One of those things that veteran mothers tell newbies is that every baby is different. And this is absolutely true. But my mother (a veteran mother and labor and delivery nurse) would always add “And every labor is different too.” After experiencing four deliveries, I can say that I have yet to prove her wrong.
This labor was so different from the others that I wasn’t sure I was even in labor yet. The contractions were not increasing in intensity or becoming more regular. I had had contractions on and off all morning and while they seemed to be closer together around dinner time, they weren’t stronger. I texted my mom and said that she could come over, but I wasn’t positive that it was time yet. I texted my sister who had volunteered to stay with Bo and Maggie and told her to be on alert. But she lives an hour away and I didn’t think she needed to leave yet.
I continued to relax and breathe through contractions when my mom got here and all of a sudden, it felt urgent. I got the shakes and my body temperature started jumping around (cold one minute, really warm the next). I guess in L&D speak, I was transitioning – moving from the initial phases of labor to late stage labor. And I was still sitting in my living room with my two-year-old hugging my legs asking me if I was okay. And no one was here yet to watch the older kids. Patrick’s brother Gene was on his way but had gotten pulled over and Jes was stuck in rush hour traffic.

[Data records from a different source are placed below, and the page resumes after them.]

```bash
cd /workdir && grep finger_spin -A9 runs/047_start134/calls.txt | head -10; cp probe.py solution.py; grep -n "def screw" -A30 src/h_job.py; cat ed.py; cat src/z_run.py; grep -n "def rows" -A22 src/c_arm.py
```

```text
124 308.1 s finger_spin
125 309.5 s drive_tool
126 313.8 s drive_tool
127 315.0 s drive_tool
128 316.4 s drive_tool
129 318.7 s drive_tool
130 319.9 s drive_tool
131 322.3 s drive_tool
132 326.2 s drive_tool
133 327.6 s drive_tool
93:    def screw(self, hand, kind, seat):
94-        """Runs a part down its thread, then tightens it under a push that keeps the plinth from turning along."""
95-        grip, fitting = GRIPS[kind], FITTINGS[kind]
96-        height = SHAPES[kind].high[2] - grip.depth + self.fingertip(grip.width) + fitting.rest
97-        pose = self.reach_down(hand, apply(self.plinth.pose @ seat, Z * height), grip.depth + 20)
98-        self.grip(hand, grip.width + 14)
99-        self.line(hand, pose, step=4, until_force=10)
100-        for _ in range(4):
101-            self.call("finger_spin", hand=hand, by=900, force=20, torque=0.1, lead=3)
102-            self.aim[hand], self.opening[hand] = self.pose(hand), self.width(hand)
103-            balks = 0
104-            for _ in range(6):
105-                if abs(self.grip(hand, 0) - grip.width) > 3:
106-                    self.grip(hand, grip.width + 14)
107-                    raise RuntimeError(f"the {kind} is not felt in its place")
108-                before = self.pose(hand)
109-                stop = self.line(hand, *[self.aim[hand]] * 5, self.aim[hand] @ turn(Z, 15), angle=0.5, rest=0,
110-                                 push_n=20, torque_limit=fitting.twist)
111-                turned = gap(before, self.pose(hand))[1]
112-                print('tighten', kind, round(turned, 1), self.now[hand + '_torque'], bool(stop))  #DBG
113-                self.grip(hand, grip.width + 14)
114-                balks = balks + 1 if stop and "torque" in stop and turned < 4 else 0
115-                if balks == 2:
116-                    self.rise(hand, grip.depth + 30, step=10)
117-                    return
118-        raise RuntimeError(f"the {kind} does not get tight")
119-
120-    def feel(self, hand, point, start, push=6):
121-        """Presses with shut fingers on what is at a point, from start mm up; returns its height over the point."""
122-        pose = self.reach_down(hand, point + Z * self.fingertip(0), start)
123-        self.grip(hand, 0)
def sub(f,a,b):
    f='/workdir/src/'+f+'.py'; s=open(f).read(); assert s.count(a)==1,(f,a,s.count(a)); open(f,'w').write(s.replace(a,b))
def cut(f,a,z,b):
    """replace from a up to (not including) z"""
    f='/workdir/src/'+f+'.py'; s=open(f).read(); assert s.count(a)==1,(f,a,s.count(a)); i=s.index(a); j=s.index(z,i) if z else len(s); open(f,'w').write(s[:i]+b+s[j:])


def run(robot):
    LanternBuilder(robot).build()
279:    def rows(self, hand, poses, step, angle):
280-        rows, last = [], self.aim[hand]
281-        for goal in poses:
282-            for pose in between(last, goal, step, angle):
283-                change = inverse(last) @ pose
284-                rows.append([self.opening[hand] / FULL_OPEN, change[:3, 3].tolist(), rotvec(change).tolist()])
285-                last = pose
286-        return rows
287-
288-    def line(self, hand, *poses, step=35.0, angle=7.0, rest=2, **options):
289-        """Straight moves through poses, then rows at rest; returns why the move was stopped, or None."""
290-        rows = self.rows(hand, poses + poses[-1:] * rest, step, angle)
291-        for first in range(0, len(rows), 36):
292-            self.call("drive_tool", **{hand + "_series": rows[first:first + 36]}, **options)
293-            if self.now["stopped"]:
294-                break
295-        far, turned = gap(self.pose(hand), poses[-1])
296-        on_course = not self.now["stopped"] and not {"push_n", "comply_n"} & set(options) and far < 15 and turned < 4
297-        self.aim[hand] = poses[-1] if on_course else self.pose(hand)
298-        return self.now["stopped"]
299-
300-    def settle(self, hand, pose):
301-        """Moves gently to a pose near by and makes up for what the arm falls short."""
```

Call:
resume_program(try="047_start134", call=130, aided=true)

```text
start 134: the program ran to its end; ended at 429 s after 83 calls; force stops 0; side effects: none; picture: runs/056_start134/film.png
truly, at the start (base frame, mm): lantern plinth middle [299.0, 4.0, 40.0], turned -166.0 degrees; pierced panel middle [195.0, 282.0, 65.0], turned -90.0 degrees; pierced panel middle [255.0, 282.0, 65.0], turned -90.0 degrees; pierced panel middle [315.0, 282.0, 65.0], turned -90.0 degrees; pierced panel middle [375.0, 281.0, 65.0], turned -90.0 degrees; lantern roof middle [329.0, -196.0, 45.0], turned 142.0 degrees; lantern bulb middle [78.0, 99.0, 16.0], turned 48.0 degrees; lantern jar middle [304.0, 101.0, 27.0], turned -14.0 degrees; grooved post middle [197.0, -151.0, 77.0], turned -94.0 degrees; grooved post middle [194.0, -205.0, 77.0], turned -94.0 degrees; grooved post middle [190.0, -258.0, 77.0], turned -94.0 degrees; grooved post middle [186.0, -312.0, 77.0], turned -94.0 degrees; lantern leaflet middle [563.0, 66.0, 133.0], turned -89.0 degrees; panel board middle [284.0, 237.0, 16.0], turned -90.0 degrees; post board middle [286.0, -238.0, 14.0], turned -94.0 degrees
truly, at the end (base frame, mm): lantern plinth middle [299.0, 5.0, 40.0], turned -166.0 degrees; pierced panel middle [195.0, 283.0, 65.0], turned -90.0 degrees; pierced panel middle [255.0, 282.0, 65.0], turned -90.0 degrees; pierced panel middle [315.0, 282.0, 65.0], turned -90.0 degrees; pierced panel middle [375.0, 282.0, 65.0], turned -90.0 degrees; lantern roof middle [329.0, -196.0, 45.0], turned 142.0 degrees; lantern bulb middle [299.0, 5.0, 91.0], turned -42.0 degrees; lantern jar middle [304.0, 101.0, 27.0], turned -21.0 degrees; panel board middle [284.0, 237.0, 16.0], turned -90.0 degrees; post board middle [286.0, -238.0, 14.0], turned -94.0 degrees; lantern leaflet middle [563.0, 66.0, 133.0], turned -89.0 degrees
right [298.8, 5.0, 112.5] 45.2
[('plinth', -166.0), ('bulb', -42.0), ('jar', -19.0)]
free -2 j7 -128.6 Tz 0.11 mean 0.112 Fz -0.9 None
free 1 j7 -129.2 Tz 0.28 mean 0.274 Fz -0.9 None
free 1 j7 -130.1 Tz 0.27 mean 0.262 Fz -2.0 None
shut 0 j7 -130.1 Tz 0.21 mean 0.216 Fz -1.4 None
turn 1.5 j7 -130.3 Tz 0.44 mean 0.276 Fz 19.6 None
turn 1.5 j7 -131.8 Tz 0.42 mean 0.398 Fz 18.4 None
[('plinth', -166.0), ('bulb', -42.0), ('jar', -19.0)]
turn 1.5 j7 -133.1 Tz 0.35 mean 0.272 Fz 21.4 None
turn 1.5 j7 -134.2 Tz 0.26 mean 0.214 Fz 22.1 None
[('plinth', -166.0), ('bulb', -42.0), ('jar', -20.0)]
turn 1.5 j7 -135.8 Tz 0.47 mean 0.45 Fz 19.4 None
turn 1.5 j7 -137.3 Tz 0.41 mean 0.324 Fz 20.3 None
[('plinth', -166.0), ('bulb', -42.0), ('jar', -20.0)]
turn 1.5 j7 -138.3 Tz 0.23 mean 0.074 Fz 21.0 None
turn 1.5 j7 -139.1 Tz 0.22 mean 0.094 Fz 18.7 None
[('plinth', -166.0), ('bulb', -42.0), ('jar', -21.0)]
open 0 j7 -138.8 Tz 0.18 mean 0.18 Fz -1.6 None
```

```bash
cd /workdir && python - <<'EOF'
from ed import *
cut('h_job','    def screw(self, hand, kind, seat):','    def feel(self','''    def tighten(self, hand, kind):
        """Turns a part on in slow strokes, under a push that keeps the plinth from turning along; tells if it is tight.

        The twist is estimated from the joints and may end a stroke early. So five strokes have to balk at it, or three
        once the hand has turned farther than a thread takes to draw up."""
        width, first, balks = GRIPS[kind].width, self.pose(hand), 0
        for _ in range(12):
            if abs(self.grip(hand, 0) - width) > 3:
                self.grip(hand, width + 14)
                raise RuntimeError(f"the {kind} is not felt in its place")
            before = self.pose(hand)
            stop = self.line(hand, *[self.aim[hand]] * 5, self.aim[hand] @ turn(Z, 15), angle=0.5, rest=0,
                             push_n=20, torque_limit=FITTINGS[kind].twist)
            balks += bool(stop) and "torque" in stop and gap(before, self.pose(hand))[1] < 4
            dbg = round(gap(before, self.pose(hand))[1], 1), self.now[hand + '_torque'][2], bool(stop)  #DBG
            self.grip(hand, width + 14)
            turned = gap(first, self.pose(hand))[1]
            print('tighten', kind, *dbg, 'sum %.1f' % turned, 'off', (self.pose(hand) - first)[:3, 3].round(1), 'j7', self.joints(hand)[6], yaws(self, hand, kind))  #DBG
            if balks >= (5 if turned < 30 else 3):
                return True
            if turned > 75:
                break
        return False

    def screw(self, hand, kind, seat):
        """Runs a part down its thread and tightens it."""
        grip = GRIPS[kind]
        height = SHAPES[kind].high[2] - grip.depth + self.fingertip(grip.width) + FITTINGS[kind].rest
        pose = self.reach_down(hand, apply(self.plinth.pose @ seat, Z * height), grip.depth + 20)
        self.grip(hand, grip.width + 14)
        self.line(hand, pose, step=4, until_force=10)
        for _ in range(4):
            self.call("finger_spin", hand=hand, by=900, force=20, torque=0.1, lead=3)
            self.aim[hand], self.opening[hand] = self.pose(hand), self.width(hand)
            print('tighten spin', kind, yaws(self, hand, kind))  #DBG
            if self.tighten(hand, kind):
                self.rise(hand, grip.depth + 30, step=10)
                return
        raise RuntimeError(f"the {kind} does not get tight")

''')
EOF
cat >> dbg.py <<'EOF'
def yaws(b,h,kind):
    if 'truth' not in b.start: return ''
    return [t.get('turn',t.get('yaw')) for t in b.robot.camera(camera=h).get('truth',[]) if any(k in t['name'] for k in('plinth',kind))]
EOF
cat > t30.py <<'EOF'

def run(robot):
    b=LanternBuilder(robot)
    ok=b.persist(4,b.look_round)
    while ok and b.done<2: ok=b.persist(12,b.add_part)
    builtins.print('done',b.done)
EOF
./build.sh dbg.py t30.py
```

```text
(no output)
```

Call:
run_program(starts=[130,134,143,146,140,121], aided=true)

Once Gene got there, we (Patrick, my mom and I) got in the car and raced to the hospital. I was genuinely afraid I would have the baby on the way. We got there at about 7:30 and my mom bypassed hospital admissions and put me straight in a room. They gave me a gown and I threw my clothes off without paying much attention to where they ended up. Then the nurse checked me and I was 9.5cm dilated and she said she could feel the bag bulging. I really wanted to push, but the doctor wasn’t there yet. My mom put on gloves and that made me feel better. She told me to bear down just hard enough to relieve the pressure.
Finally the doctor arrived and they let me push. Two pushes later and Joseph Calvin Obadiah arrived. I am skipping over the pushing part because I hate pushing and I am pretty certain I fought against the process at that point – at least a little. To push as hard as you can for a count of ten just seems so long when you’re delivering a baby. But he was born and was healthy and pink. There wasn’t the time to get an IV or ask for meds or anything. I got to the hospital and then he joined us.
I slept between each contraction when I labored with Bo and Maggie was back labor. Luna was my only delivery with medication and Joe was my super fast labor.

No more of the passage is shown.